Posted By: Mila Re: New thread same story - 05/05/10 11:10 PM
Good for you D....resisting being the rescuer. You are right sometimes we have to let them fall for them to learn a lesson.

This also means that you are pretty detached smile
Posted By: D Money Re: New thread same story - 05/08/10 02:56 AM
Not sure how to handle this. My wife spends quite a lot of time on facebook. I've noticed that she won't comment on anything that I put on facebook but she will communicate through every other avenue.

Today I said something to her about it. She said it's because facebook is very public and we're already sending mixed signals and she doesn't want them to become more mixed. She tells everyone already that we're friends and we talk every day so I don't know why this would be such a big deal. Is it possible the signals that are mixed are in her head?

I told her that if I wasn't good enough to be "seen" communicating with her, maybe we shouldn't talk at all. She didn't respond. I guess I will just stay quiet for now and see what happens.
Posted By: Mila Re: New thread same story - 05/08/10 03:03 AM
D - you already gave yourself an answer "stay quiet"

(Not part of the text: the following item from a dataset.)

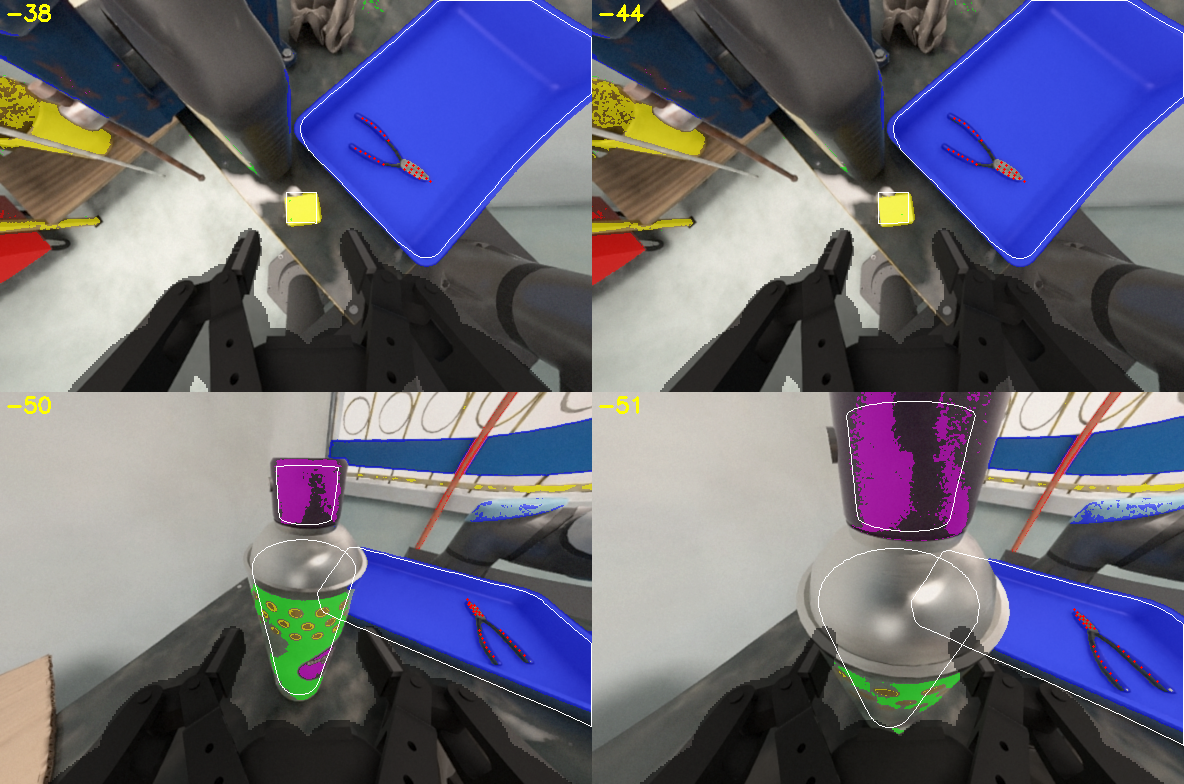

I wouldn't challenge or question her actions. Their brains are so scrambled that they come up with some strange justifications that no one else can understand but them.
Posted By: D Money Re: New thread same story - 05/09/10 02:51 AM
Well we ended up talking about it this evening. She IM'ed me to see if she could have the kids tomorrow. Of course I said she could. I asked why she was afraid of what other people think. She said she wasn't afraid but her issue was the perception would be that there was more than a friendship between us. That it was one thing to IM and text but a whole other to be on a very public forum. I brought up the fact that she's the one that has told everyone that we talk all the time. She relented but said she would be pissed at her family if they start harrassing her more than they already do about us getting back together.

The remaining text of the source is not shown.